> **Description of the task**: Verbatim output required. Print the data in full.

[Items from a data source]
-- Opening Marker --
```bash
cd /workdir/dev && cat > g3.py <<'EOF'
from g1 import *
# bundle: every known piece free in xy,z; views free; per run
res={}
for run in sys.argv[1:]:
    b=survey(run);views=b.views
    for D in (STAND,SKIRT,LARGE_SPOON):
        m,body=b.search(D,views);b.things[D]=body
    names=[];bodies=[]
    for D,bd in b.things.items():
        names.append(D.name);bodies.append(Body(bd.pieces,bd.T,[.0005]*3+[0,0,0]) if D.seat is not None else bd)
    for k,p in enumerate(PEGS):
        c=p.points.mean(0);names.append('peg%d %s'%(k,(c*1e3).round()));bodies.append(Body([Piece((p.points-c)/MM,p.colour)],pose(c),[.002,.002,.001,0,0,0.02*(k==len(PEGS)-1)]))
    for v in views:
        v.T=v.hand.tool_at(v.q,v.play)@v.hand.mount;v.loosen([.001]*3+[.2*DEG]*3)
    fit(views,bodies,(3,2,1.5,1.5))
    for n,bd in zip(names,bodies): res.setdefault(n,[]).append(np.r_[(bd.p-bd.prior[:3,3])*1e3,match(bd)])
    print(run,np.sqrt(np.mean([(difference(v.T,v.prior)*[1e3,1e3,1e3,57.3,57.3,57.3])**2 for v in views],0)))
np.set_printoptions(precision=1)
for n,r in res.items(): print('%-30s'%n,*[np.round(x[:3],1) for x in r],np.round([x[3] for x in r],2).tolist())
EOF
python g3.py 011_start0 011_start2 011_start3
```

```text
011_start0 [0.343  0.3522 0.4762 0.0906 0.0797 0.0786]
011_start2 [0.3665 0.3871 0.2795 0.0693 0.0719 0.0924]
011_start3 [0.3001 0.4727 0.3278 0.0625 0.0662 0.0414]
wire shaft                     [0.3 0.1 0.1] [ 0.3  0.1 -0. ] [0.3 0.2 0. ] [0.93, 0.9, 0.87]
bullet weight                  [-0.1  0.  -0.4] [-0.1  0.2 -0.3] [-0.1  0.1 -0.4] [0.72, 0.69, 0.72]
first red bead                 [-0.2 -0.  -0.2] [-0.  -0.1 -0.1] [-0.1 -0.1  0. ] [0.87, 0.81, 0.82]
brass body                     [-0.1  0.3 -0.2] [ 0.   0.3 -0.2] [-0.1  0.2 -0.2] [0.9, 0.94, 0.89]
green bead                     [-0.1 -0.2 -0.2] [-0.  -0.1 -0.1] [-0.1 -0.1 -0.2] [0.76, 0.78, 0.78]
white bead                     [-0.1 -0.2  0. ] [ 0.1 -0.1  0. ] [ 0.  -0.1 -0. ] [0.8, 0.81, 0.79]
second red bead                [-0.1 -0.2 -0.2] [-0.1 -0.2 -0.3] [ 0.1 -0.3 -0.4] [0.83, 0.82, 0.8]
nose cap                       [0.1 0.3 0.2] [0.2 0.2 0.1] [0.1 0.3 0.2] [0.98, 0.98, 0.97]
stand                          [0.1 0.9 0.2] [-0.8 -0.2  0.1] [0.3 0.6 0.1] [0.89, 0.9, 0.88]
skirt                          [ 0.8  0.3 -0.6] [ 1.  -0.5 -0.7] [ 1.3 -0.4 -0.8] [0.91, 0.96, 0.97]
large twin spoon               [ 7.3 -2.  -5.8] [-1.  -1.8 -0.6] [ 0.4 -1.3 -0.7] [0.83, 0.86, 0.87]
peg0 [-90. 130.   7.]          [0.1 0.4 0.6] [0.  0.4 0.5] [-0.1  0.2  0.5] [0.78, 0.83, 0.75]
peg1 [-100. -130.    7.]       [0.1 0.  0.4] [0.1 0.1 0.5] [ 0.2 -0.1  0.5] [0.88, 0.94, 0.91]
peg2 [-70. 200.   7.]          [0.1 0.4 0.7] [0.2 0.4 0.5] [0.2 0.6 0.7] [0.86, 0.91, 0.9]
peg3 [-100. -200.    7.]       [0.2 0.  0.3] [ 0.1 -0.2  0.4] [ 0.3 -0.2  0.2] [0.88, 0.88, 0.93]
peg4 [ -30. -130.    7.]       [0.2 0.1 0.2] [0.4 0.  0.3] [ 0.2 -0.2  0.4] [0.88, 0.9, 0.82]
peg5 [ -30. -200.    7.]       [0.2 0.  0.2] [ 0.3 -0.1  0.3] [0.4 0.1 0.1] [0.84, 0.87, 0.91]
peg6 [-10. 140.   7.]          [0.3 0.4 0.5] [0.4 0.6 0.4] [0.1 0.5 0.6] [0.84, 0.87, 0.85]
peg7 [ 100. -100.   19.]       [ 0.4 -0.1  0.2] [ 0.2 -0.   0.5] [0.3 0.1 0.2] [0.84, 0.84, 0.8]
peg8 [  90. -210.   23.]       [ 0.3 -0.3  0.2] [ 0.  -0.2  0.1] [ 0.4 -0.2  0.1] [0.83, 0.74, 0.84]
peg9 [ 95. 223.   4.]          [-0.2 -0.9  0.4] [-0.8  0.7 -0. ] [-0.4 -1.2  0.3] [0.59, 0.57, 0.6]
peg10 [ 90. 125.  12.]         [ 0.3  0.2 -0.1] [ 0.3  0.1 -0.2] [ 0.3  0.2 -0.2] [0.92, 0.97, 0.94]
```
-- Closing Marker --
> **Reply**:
```bash
cd /workdir/dev && cat > g3.py <<'EOF'
from g1 import *
# bundle: every known piece free in xy,z; views free; per run
res={}
for run in sys.argv[1:]:
    b=survey(run);views=b.views
    for D in (STAND,SKIRT,LARGE_SPOON):
        m,body=b.search(D,views);b.things[D]=body
    names=[];bodies=[]
    for D,bd in b.things.items():
        names.append(D.name);bodies.append(Body(bd.pieces,bd.T,[.0005]*3+[0,0,0]) if D.seat is not None else bd)
    for k,p in enumerate(PEGS):
        c=p.points.mean(0);names.append('peg%d %s'%(k,(c*1e3).round()));bodies.append(Body([Piece((p.points-c)/MM,p.colour)],pose(c),[.002,.002,.001,0,0,0.02*(k==len(PEGS)-1)]))
    for v in views:
        v.T=v.hand.tool_at(v.q,v.play)@v.hand.mount;v.loosen([.001]*3+[.2*DEG]*3)
    fit(views,bodies,(3,2,1.5,1.5))
    for n,bd in zip(names,bodies): res.setdefault(n,[]).append(np.r_[(bd.p-bd.prior[:3,3])*1e3,match(bd)])
    print(run,np.sqrt(np.mean([(difference(v.T,v.prior)*[1e3,1e3,1e3,57.3,57.3,57.3])**2 for v in views],0)))
np.set_printoptions(precision=1)
for n,r in res.items(): print('%-30s'%n,*[np.round(x[:3],1) for x in r],np.round([x[3] for x in r],2).tolist())
EOF
python g3.py 011_start0 011_start2 011_start3
```

```text
011_start0 [0.343  0.3522 0.4762 0.0906 0.0797 0.0786]
011_start2 [0.3665 0.3871 0.2795 0.0693 0.0719 0.0924]
011_start3 [0.3001 0.4727 0.3278 0.0625 0.0662 0.0414]
wire shaft                     [0.3 0.1 0.1] [ 0.3  0.1 -0. ] [0.3 0.2 0. ] [0.93, 0.9, 0.87]
bullet weight                  [-0.1  0.  -0.4] [-0.1  0.2 -0.3] [-0.1  0.1 -0.4] [0.72, 0.69, 0.72]
first red bead                 [-0.2 -0.  -0.2] [-0.  -0.1 -0.1] [-0.1 -0.1  0. ] [0.87, 0.81, 0.82]
brass body                     [-0.1  0.3 -0.2] [ 0.   0.3 -0.2] [-0.1  0.2 -0.2] [0.9, 0.94, 0.89]
green bead                     [-0.1 -0.2 -0.2] [-0.  -0.1 -0.1] [-0.1 -0.1 -0.2] [0.76, 0.78, 0.78]
white bead                     [-0.1 -0.2  0. ] [ 0.1 -0.1  0. ] [ 0.  -0.1 -0. ] [0.8, 0.81, 0.79]
second red bead                [-0.1 -0.2 -0.2] [-0.1 -0.2 -0.3] [ 0.1 -0.3 -0.4] [0.83, 0.82, 0.8]
nose cap                       [0.1 0.3 0.2] [0.2 0.2 0.1] [0.1 0.3 0.2] [0.98, 0.98, 0.97]
stand                          [0.1 0.9 0.2] [-0.8 -0.2  0.1] [0.3 0.6 0.1] [0.89, 0.9, 0.88]
skirt                          [ 0.8  0.3 -0.6] [ 1.  -0.5 -0.7] [ 1.3 -0.4 -0.8] [0.91, 0.96, 0.97]
large twin spoon               [ 7.3 -2.  -5.8] [-1.  -1.8 -0.6] [ 0.4 -1.3 -0.7] [0.83, 0.86, 0.87]
peg0 [-90. 130.   7.]          [0.1 0.4 0.6] [0.  0.4 0.5] [-0.1  0.2  0.5] [0.78, 0.83, 0.75]
peg1 [-100. -130.    7.]       [0.1 0.  0.4] [0.1 0.1 0.5] [ 0.2 -0.1  0.5] [0.88, 0.94, 0.91]
peg2 [-70. 200.   7.]          [0.1 0.4 0.7] [0.2 0.4 0.5] [0.2 0.6 0.7] [0.86, 0.91, 0.9]
peg3 [-100. -200.    7.]       [0.2 0.  0.3] [ 0.1 -0.2  0.4] [ 0.3 -0.2  0.2] [0.88, 0.88, 0.93]
peg4 [ -30. -130.    7.]       [0.2 0.1 0.2] [0.4 0.  0.3] [ 0.2 -0.2  0.4] [0.88, 0.9, 0.82]
peg5 [ -30. -200.    7.]       [0.2 0.  0.2] [ 0.3 -0.1  0.3] [0.4 0.1 0.1] [0.84, 0.87, 0.91]
peg6 [-10. 140.   7.]          [0.3 0.4 0.5] [0.4 0.6 0.4] [0.1 0.5 0.6] [0.84, 0.87, 0.85]
peg7 [ 100. -100.   19.]       [ 0.4 -0.1  0.2] [ 0.2 -0.   0.5] [0.3 0.1 0.2] [0.84, 0.84, 0.8]
peg8 [  90. -210.   23.]       [ 0.3 -0.3  0.2] [ 0.  -0.2  0.1] [ 0.4 -0.2  0.1] [0.83, 0.74, 0.84]
peg9 [ 95. 223.   4.]          [-0.2 -0.9  0.4] [-0.8  0.7 -0. ] [-0.4 -1.2  0.3] [0.59, 0.57, 0.6]
peg10 [ 90. 125.  12.]         [ 0.3  0.2 -0.1] [ 0.3  0.1 -0.2] [ 0.3  0.2 -0.2] [0.92, 0.97, 0.94]
```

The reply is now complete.